La escultura Dragón de Jaume I, obra del artista Salvador Soria, volverá a integrarse en el espacio urbano de Elche tras finalizar los trabajos de restauración impulsados por el Ayuntamiento. La pieza, una de las representaciones de arte público contemporáneo más reconocibles de la ciudad, se instalará en los próximos días en la zona de Pedro Juan Perpiñán, donde recuperará su presencia tras la intervención realizada para garantizar su conservación.

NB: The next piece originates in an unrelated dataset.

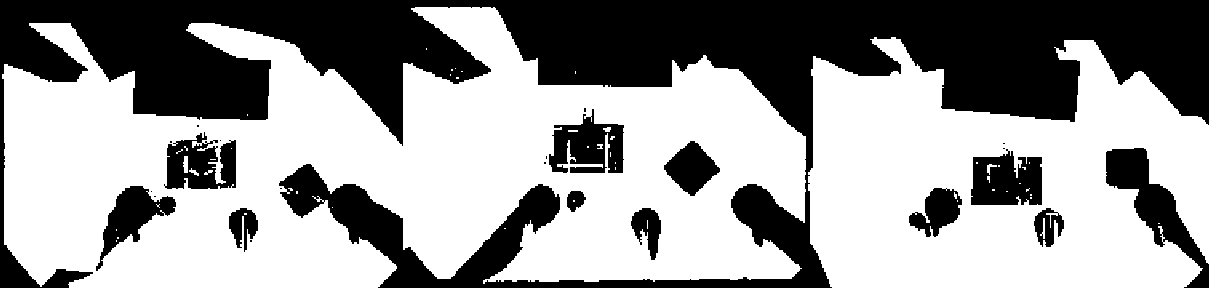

La actuación se ha llevado a cabo después de detectarse un deterioro general provocado por su exposición prolongada a la intemperie. Con el paso del tiempo, la escultura presentaba pérdidas de policromía, desconchados y diversos focos de oxidación en las zonas de acero pulido, además de desgaste en su base estructural. Este estado hacía necesaria una intervención especializada para asegurar su estabilidad material y preservar su valor artístico.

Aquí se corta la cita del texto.